What Do Salamanders Eat? Their Diet & Food Sources

Salamanders are amphibians often mistaken for lizards due to their elongated bodies and tails. These creatures exhibit diverse forms and behaviors, inhabiting various environments from terrestrial forests to aquatic systems. As a group, salamanders are entirely carnivorous, meaning their diet consists exclusively of other animals. This predatory nature is consistent across all life stages, from their aquatic larval forms to their adult terrestrial or aquatic phases.

Main Food Sources

Adult salamanders are opportunistic predators that primarily consume a variety of small invertebrates. Common food items for terrestrial adult salamanders include insects such as crickets, beetles, flies, and ants. They also frequently feed on worms like earthworms, as well as slugs, snails, and spiders.

Larger salamander species can expand their diet to include bigger prey. This may involve small crustaceans like crayfish, or even small fish, frogs, and occasionally other salamanders. Some of the largest salamanders, such as the Chinese giant salamander, are known to consume crabs and shrimp.

How Salamander Diets Change

A salamander’s diet shifts significantly throughout its life cycle and is influenced by its habitat and hunting methods. Larval salamanders, which typically hatch in aquatic environments, are also carnivorous from birth. They feed on small aquatic invertebrates, such as insect larvae (like those of midges and mosquitoes), small crustaceans (such as daphnia and fairy shrimp), and roundworms. As these larvae grow, they can consume larger aquatic prey.

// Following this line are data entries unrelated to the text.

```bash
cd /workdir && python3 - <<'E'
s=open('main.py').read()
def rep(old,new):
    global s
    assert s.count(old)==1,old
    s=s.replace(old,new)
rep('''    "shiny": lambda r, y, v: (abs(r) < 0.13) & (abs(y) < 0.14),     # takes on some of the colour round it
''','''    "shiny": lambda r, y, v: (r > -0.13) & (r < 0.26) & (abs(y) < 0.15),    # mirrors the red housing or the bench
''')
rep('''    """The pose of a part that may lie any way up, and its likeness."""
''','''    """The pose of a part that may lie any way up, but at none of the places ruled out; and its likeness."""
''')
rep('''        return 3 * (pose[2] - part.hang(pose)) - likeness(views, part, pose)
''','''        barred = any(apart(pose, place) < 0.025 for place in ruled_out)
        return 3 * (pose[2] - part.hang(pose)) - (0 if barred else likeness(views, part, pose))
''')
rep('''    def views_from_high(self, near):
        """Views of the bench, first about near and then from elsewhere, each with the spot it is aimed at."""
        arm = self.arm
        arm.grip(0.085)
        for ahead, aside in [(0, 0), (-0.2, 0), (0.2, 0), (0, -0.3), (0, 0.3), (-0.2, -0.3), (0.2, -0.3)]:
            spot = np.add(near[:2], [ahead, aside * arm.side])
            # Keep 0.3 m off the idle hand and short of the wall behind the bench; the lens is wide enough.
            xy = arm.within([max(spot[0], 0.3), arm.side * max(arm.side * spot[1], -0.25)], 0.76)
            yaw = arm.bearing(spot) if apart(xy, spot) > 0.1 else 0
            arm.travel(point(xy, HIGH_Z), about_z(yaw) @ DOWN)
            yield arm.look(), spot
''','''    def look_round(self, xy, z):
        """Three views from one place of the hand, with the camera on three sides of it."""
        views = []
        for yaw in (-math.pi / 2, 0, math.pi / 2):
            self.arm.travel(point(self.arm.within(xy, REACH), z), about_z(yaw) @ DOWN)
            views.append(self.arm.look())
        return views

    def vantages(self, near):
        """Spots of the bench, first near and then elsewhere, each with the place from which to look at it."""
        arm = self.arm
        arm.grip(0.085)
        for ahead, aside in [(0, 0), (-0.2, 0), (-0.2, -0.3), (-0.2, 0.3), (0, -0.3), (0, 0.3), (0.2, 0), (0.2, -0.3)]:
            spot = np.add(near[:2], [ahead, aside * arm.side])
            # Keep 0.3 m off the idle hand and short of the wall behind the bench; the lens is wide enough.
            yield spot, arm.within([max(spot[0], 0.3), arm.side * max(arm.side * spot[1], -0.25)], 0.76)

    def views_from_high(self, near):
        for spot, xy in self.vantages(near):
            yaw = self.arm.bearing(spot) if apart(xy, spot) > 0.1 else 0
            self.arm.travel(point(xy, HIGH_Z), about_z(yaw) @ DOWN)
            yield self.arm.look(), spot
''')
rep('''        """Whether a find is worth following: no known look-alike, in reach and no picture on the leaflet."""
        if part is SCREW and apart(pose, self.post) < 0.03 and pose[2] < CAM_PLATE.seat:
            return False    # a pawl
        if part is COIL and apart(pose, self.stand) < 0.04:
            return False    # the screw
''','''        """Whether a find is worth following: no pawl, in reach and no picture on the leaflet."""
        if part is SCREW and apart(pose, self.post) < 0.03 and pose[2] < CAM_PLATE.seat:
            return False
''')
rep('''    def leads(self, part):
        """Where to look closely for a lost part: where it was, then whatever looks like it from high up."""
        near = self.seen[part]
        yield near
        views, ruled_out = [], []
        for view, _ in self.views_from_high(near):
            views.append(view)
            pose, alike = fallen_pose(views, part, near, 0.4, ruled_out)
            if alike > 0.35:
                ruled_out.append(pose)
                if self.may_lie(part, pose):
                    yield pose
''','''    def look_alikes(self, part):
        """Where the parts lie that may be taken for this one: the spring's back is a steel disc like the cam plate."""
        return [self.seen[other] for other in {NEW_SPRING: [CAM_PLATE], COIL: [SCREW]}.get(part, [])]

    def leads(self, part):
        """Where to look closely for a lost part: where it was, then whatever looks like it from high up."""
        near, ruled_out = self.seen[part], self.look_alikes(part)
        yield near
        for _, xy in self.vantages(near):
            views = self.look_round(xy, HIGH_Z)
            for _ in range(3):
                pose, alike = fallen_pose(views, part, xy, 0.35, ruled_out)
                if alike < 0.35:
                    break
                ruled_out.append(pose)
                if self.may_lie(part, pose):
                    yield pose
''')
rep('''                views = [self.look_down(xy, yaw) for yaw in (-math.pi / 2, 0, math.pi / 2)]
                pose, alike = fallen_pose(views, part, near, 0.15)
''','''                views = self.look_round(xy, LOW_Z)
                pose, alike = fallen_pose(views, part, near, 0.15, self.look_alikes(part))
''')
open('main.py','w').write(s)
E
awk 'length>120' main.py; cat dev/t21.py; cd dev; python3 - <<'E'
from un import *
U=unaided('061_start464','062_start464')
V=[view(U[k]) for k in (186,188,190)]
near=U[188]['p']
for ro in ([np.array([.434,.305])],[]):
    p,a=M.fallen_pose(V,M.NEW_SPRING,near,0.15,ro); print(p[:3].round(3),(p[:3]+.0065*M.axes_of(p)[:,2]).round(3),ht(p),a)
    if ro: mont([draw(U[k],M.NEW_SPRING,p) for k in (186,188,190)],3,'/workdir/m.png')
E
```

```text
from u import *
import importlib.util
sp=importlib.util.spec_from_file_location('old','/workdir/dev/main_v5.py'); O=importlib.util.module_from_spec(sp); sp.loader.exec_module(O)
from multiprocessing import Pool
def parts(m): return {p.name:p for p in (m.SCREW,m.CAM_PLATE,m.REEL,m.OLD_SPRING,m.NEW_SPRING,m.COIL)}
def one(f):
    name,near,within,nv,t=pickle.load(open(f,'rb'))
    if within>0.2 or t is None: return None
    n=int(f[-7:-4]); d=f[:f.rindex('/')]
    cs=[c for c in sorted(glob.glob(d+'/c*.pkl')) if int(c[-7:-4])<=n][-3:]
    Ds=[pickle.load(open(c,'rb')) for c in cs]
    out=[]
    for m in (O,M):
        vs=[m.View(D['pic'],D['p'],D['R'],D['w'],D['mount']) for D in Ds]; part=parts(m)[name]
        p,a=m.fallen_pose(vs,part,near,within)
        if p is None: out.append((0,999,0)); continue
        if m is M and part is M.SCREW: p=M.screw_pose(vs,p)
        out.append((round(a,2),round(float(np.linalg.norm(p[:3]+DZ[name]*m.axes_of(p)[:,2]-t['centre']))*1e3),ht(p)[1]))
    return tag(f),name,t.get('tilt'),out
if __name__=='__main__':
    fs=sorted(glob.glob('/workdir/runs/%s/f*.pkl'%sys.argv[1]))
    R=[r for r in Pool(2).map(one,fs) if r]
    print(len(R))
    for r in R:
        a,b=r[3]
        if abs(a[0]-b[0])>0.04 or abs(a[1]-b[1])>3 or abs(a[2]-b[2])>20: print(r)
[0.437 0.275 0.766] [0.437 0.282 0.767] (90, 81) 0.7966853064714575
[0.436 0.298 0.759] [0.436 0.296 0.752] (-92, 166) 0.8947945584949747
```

When salamanders undergo metamorphosis and transition to their adult form, their diet often changes to reflect their new environment. Terrestrial adults hunt for prey on land, while aquatic adults continue to forage in water. For example, terrestrial salamanders actively seek out land-dwelling insects and other arthropods, while fully aquatic species pursue water-borne organisms like brine shrimp and bloodworms.

Salamanders are generally ambush predators, often waiting for prey to come within striking distance before capturing it. Many species use a sticky tongue that can be rapidly extended to snatch prey, with some able to extend and retract their tongue in milliseconds. Aquatic salamanders, lacking the same tongue structure, capture prey by grasping it with their teeth and using suction feeding, rapidly drawing water and the prey into their mouths.